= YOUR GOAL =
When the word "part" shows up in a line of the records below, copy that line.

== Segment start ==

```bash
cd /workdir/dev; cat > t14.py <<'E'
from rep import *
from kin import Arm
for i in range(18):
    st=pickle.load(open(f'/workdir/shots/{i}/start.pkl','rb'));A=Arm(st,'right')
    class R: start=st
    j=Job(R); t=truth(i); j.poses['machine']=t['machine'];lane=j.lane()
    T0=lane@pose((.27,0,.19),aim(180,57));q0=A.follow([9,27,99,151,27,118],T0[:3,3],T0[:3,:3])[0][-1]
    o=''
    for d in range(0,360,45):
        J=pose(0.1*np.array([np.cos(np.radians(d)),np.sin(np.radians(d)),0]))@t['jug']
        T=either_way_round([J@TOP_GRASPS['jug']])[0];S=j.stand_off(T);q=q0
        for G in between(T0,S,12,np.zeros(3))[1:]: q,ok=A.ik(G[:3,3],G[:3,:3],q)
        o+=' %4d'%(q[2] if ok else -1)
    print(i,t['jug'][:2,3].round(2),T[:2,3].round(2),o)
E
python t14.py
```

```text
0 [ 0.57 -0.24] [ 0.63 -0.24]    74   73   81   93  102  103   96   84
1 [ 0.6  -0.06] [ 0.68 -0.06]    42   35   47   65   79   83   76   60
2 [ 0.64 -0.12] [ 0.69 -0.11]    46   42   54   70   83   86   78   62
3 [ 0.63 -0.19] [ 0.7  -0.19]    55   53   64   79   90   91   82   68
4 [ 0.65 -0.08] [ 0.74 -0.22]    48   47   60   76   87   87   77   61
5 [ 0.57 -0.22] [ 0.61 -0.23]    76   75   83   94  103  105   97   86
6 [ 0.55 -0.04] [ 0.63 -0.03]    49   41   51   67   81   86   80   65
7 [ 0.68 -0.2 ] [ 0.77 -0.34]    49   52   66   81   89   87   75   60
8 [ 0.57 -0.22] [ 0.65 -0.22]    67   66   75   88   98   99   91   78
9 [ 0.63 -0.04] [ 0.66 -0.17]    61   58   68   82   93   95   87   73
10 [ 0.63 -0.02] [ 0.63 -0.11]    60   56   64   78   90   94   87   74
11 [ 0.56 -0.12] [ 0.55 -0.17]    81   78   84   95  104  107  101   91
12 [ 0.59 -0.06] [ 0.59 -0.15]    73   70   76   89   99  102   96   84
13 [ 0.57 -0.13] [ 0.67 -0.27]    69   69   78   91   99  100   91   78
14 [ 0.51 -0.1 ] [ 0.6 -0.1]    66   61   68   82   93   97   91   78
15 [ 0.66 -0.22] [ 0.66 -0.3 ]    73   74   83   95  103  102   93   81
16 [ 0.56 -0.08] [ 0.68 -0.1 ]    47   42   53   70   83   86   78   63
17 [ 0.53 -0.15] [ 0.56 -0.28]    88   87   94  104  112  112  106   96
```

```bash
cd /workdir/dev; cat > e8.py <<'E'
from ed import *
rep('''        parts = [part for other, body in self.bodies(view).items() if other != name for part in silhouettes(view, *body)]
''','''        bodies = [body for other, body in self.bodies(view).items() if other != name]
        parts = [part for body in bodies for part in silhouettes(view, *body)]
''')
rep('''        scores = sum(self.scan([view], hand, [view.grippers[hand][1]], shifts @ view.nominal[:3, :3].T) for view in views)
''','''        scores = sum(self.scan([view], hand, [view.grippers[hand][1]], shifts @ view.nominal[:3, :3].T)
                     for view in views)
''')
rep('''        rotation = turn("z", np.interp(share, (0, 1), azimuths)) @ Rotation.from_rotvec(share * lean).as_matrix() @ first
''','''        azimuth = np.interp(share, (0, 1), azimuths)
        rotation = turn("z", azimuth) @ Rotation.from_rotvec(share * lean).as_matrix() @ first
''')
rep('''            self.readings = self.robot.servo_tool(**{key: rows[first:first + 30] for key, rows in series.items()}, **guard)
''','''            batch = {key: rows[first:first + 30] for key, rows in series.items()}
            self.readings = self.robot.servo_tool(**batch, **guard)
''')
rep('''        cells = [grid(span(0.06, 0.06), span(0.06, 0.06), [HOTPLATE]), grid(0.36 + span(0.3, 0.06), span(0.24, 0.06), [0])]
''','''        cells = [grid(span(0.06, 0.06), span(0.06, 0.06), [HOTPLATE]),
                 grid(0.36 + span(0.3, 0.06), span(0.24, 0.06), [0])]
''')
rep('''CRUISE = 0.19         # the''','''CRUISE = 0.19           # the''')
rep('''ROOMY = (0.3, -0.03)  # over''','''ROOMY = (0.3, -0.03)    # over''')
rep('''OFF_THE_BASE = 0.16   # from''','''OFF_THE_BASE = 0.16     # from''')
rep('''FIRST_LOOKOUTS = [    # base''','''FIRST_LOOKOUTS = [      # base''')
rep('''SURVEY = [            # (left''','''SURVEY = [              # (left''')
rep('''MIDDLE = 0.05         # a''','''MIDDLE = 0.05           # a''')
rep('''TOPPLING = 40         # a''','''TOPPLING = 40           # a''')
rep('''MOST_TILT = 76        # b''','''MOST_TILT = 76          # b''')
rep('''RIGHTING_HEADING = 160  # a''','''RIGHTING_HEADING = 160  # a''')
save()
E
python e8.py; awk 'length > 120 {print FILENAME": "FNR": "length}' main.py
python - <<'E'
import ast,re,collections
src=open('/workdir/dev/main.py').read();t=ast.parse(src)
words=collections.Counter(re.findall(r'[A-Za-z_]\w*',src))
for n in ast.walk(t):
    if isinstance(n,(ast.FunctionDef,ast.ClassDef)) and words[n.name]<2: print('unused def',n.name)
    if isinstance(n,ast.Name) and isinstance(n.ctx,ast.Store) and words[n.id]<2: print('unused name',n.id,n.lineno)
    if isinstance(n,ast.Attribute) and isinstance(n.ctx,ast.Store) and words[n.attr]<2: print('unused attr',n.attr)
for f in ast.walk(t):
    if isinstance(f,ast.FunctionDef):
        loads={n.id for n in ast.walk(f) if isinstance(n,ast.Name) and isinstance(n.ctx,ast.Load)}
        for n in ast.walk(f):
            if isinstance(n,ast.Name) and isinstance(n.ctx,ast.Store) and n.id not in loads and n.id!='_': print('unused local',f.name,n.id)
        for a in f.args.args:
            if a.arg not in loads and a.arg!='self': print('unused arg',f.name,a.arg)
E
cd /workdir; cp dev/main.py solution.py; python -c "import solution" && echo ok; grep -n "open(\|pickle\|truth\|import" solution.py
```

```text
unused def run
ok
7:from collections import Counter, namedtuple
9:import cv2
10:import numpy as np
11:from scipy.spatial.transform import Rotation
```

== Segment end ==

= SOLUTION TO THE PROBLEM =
rep('''        parts = [part for other, body in self.bodies(view).items() if other != name for part in silhouettes(view, *body)]
        parts = [part for body in bodies for part in silhouettes(view, *body)]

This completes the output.